I Mean, Is It a Midlife Crisis If You’ve Felt This Way Since You Were 12??

So Imma be 49 any day now. And the longer I live, the more I don’t understand why. Why I’m still alive, or really why I was born in the first place. I’ve always struggled with the meaning of it all. The point of everything.

Facing your own mortality since you were a kid will do that to a person. Being involved in making life and death decisions about your own medical care since you were like 12 gives you a certain Existential Darkness that stays with you.

And lately I can’t help but think of all the people around me who have died with, or directly because of, Spina Bifida* And I think of the friends who are still with us but who are currently going through hell.

I think about the friend with SB who has cancer that has spread to her brain. (Edit May 21, 2025…”had.” Had cancer.💔) Or the beautiful soul with SB, a newlywed, who was going along living their best life 6 weeks ago and now lives with the knowledge that they have metastatic, aggressive, stage 4 bladder cancer. There’s the one who died after her heart stopped while she fought the flu. She died from extenuating circumstances but the SB didn’t help. My mind then turns to the friend with SB who died months before turning 51. Or the friend with SB who died at 24 from cancer. The former friend with SB, who I regret not reconnecting with, who died at 40 because the physical pain from “not letting their disability stop them” was just too much to deal with and they coped in unhealthy ways and it ultimately killed them.

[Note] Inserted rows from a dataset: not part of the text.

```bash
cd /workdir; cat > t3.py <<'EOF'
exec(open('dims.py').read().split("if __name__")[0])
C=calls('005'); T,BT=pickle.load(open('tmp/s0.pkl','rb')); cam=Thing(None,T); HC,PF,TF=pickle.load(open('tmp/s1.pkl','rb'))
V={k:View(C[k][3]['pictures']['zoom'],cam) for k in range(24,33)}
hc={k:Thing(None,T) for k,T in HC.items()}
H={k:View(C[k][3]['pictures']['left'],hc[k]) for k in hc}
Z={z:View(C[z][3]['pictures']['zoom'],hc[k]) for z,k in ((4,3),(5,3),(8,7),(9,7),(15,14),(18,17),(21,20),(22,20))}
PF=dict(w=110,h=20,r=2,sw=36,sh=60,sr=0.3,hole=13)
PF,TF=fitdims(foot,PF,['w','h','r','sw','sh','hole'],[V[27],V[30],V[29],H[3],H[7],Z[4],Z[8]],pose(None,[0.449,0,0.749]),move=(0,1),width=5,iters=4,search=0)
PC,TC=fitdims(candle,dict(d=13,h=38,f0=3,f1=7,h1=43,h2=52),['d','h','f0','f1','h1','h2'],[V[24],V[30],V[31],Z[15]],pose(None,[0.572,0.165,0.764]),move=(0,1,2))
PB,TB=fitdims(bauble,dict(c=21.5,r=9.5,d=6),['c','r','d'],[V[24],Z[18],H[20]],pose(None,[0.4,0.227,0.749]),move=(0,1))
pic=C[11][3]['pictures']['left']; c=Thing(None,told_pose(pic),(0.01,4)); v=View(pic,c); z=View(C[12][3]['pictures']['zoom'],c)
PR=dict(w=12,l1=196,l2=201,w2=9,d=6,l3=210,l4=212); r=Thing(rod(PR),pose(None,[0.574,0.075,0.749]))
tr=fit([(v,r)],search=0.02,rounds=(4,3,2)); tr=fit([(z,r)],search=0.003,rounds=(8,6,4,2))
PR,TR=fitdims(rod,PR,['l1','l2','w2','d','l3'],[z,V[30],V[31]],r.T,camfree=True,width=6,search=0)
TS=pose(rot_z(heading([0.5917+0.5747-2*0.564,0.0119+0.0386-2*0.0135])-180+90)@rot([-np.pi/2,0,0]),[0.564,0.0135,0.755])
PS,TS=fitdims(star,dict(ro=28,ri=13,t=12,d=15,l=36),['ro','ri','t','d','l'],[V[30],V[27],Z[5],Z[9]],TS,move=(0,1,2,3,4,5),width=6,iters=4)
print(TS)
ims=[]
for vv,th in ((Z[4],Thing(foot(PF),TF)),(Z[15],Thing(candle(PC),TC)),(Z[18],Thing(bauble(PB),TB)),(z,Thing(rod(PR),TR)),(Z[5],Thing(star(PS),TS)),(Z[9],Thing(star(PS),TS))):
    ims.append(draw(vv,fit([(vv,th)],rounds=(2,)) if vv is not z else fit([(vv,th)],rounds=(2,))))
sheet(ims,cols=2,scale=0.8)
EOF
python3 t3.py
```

Or the friend, brother, and mentor who made it all the way to 58, almost 59 before dying, and I thought, “At least they got to grow old.”

“Grow old.”

58.

“Grow old.” 😐

I think of them and I wonder, “Why am I here, doing relatively ok, save for a broken brain that among other things constantly keeps me awake writing blog entries like this one, and for a recent spill that has me using a walker again, while some of them aren’t here anymore and some of them struggle with life changing diagnoses? Why am I, a nobody, walking around relatively ok while these smart, strong, amazing advocates and mentors, these beautiful people, are struggling so much or are dead??”

Now, understand, I’m not saying my life is easy. My life has its struggles too. As we all do. I mean, as a soon to be 49 year old man with Spina Bifida, and as a soon to be 49 year old man with Spina Bifida who is also a caretaker to someone with such intense stuff going on as renal failure and doing home dialysis, my life is not easy.

So I’m not saying I don’t have struggles. I do and it sucks.

But I also don’t wanna be the guy who has struggles but who says, “I’m grateful because it could always be worse.” I mean, it’s true, it could always be worse. And I’m grateful. And maybe I should stop there. Maybe I should just be grateful that I’m relatively ok and move on.

But that’s not me. That’s not what I do. I’m tortured with a brain that thinks too much, a soul that feels too much. A mind that lays awake at night, always trying to figure “it” out.

The problem with introspection is that it has no end.”

~author Philip K. Dick

But also, I can’t help but feel icky because that phrase -It could always be worse- is very “inspiration porn” and that’s gross. I’m certainly not saying, “Well at least I’m not them!” (Topic for another day.)

So, I dunno. I don’t know what I’m saying. Not really anyway. I think I’m being all “existential crisis” in part because that’s just what I do. See aforementioned “dealing with your own mortality at 12” thing. And I guess with 49 being just days away, I’m still that kid who just

Thinks

         Too

               Damn

                        Much

I suppose The Reason, the Answer to Everything, is not only “42” (#IYKYK) but also maybe the answer is that everything is random, and the universe is a cold, cruel place, indifferent to our suffering.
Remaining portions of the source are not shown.